Вчера я разговаривал с Жолин Дру. Анук Роше поступила в начальную школу. Развязная девчонка с такими же черными волосами, как у ее матери, и радужной нахальной улыбкой. Судя по всему, Жолин заметила, что ее сын Жан в числе других детей играет с этой девочкой в какую-то непотребную игру на школьном дворе. Они вытряхивали в грязь из мешочка бусины и кости. Видимо, гадали или еще какой ерундой занимались. Дурное влияние… Говорю же, я знаю эту породу. Жолин запретила Жану играть с Анук, но парень упрям, тут же надулся. Дети в этом возрасте понимают только язык строгой дисциплины. Я вызвался серьезно поговорить с мальчиком, но мать не согласилась.

Вот что это за люди, mon pе´re. Слабые. Слабые. Интересно, сколько из них уже нарушили Великий пост? Сколько вообще намеревались его соблюдать? Меня же пост очищает от скверны. Витрина лавки мясника приводит меня в ужас; обоняние так обострилось, что даже кружится голова. Я вдруг совершенно перестал выносить аромат свежей выпечки из пекарни Пуату по утрам; харчевня на площади Изящных Искусств смердит жареным жиром, будто адское пекло. Сам я вот уже больше недели не прикасаюсь ни к мясу, ни к рыбе, ни к яйцам. Живу на хлебе, супах, салатах да в воскресенье позволяю себе бокал вина. И я очистился, pе´re, очистился… Жаль только, что не могу сделать больше. Это – не му#ка. Это – не наказание. Порой я думаю: вот если бы стать для них примером, если бы это я страдал, истекая кровью на кресте…

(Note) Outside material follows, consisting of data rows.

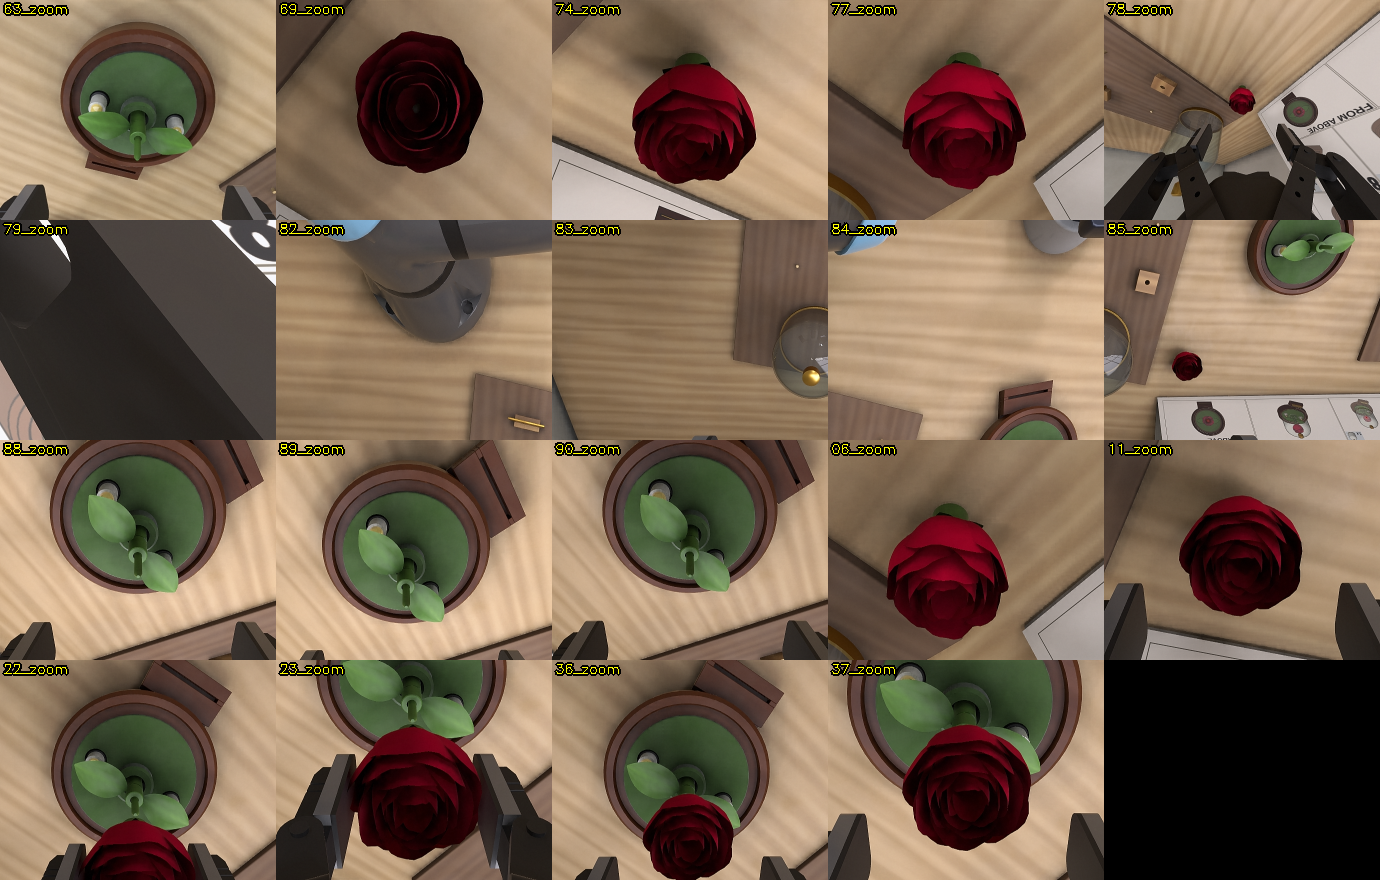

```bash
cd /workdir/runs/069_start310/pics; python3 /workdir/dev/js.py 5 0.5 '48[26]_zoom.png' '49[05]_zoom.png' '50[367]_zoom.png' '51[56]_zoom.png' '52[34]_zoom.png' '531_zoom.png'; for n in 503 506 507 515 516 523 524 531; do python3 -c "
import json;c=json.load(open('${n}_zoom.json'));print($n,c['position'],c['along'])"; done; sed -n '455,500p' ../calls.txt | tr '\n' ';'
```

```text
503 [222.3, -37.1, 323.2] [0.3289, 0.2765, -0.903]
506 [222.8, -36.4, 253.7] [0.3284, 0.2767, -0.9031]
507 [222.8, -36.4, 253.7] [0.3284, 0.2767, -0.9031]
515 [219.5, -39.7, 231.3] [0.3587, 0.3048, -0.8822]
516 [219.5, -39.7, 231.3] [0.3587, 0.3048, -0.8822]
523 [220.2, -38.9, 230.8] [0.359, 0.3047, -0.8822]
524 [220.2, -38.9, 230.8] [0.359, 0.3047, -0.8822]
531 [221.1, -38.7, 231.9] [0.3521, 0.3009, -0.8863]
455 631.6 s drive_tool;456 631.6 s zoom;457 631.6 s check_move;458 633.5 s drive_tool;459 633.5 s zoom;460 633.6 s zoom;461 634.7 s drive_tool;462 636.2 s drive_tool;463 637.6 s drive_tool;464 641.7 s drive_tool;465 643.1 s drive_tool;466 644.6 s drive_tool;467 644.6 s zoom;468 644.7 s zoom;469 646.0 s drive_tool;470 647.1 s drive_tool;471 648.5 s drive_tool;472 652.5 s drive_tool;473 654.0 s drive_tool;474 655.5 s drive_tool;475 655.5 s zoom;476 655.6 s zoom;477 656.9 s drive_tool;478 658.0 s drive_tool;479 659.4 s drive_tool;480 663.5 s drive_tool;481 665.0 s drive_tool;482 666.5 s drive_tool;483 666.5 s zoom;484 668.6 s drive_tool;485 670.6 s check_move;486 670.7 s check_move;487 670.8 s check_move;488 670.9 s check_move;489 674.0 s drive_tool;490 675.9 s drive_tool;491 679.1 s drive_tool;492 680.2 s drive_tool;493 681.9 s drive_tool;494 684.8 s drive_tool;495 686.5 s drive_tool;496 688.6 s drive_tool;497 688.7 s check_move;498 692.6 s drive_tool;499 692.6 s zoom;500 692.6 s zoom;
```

That witch Voizin mocks me as she goes by with her basket of groceries. Alone in that family of good churchgoers she scorns the Church, grinning at me as she hobbles past, her straw hat tied around her head with a red scarf and her stick rapping the flags at her feet. I bear with her only because of her age, mon pere, and the pleas of her family. Stubbornly denying treatment, denying comfort; she thinks she’ll live for ever. But she’ll break one day. They always do. And I’ll give her absolution in all humility; I’ll grieve in spite of her many aberrations, her pride and her defiance. I’ll have her in the end, mon pere. In the end, won’t I have them all?